WITH harvest well underway in parts of the eastern Australian wheat belt and the realisation of the forecast wetter than average conditions, attention is now focussed on managing the harvest.
Many growers are giving consideration to high moisture harvesting to maximise harvest returns where weather presents an abnormal challenge in otherwise dry harvest environments.
Farming and grain handling infrastructure in much of the inland cropping areas is geared more towards the typical dry harvest.
In a year such as this, harvesting equipment can be sitting idle and crops exposed to risk of losses waiting for the grain to dry in field.

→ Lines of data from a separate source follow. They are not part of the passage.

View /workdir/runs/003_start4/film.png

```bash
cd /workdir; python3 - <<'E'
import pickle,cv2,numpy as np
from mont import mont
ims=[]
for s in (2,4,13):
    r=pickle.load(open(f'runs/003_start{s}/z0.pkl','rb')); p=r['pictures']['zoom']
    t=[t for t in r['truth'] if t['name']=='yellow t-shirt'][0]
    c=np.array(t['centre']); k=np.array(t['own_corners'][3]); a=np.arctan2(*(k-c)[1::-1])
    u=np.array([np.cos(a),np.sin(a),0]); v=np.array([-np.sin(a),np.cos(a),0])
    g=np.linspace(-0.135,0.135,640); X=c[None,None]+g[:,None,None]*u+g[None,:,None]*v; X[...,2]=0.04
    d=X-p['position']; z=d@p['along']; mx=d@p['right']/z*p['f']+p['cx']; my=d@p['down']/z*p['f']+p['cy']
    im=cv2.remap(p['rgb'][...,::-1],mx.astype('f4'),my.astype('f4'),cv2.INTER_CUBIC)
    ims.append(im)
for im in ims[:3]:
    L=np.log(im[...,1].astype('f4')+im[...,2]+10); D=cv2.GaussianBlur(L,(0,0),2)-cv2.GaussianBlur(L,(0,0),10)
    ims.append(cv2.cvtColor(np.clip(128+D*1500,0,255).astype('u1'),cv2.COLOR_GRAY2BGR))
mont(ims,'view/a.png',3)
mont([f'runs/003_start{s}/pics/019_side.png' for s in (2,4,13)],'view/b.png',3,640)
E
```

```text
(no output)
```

By “dry” we typically mean the GTA receival standards – 12.5 per cent moisture content for cereals, 8pc for canola and 14pc for pulses.
These moisture limits reflect the safe storage moisture levels assuming minimal intervention by way of drying or aeration.
In the last few weeks, growers in many areas have been struggling to harvest at these levels.
What to consider
Understanding the options to manage a higher moisture harvest is the key to getting through a harvest such as we are seeing.
There are three considerations when contemplating high moisture harvest;
- Can the harvesting equipment manage the higher moisture crop? In general, this will not be a limitation as the equipment is designed to handle crops at higher moisture than needs to be considered for Australian winter crop harvest.
- Is the grain physiologically mature? Once again, in practice, this will not be a limitation as, in the case of wheat, maturity is reached at around the 30pc moisture content. It is possible that harvesting early will see a higher percentage of green grains. The green grains will desiccate in storage however care needs to be taken to limit the percentage to avoid downgrade.
- Can the higher moisture grain be managed in storage? Typically, grain cannot be delivered above the GTA limits, so it will need to be managed until it is dried within limits.
High moisture storage threats
The risk associated with storing high moisture grain is that the resultant air humidity within the grain promotes mould activity, which in turn leads to seed decay.
Mould activity is increased in warmer conditions and, in turn, it also results heat build-up.
So, the key to managing high moisture grain is to keep it cool (to minimise mould growth) and dry the grain prior to delivery.
Whilst the management of high moisture grain adds to the harvest workload, the alternative is delayed harvest, yield loss and potential downgrade.
Blending and aeration
Managing the higher moisture grain is generally achieved by blending and aeration.
Blending is perhaps the easiest management tool.
Typically grain is harvested at a range of moistures.
Often, soon after a rain event or mornings will generally see higher moisture whereas later harvested grain may be drier.
The ability to blend (assuming the grain is the same quality) can manage the high moisture grain with minimal time and cost.
It is recommended that blended grain by aerated for one or two days to even out the moisture.
Grain can be safely held up to 14pc or 15pc moisture (for cereals) under a cooling aeration system.
Typically this would be a system where the distribution is well designed to ensure that air flow reaches all parts of the store (silo, shed or bunker) and that the air flow is sufficient to cool the grain quickly to safe temperatures.
The air flow recommended for silo storage is typically 3 to 4 litres per second per tonne. This provides an air change approximately every 3 minutes.
Normally the air selected for cooling provides only limited drying.
Anecdotally, cooling aeration can dry grain however it will be slow (weeks and months) and therefore this strategy is aimed primarily at maintained the grain safely until it can be blended or dried.
High air flow
Higher flow aeration systems 15 litres/second/tonne and above, provided they have a uniform air distribution system can be used for drying the grain down.
Typically this would allow wheat to be harvested at up to 18pc.
Drying with these air flows is still relatively slow (days and weeks).
The time to dry is very much dependant the air flow, the moisture content of the grain and the prevailing ambient weather conditions.
There are a few precautions that should be considered when storing higher moisture grain:
- The grain should be regularly inspected. Check for moisture condensation, smell for mould activity etc
- Confirm the aeration system being used. In particular the fan should be designed to provide the flow rate at the pressure needed when grain is in storage.
- The distribution system should be engineered to ensure all grain is receiving correct air flow. Dead zones will lead to grain spoilage.
- Ensure that the grain storage is correctly vented to allow the aeration air to exit.
- Controlling the fan operation correctly is essential. An aeration controller which monitors the ambient conditions is the most reliable means of fan control. The controller should have a calibrated weather sensor and provide control for the mode of aeration being undertaken. I.e. a cooling cycle for aeration cooling and a drying cycle for aeration drying.
Andrew Kotzur is managing director of grain silo and storage manufacturing business, Kotzur, based at Walla Walla in southern NSW.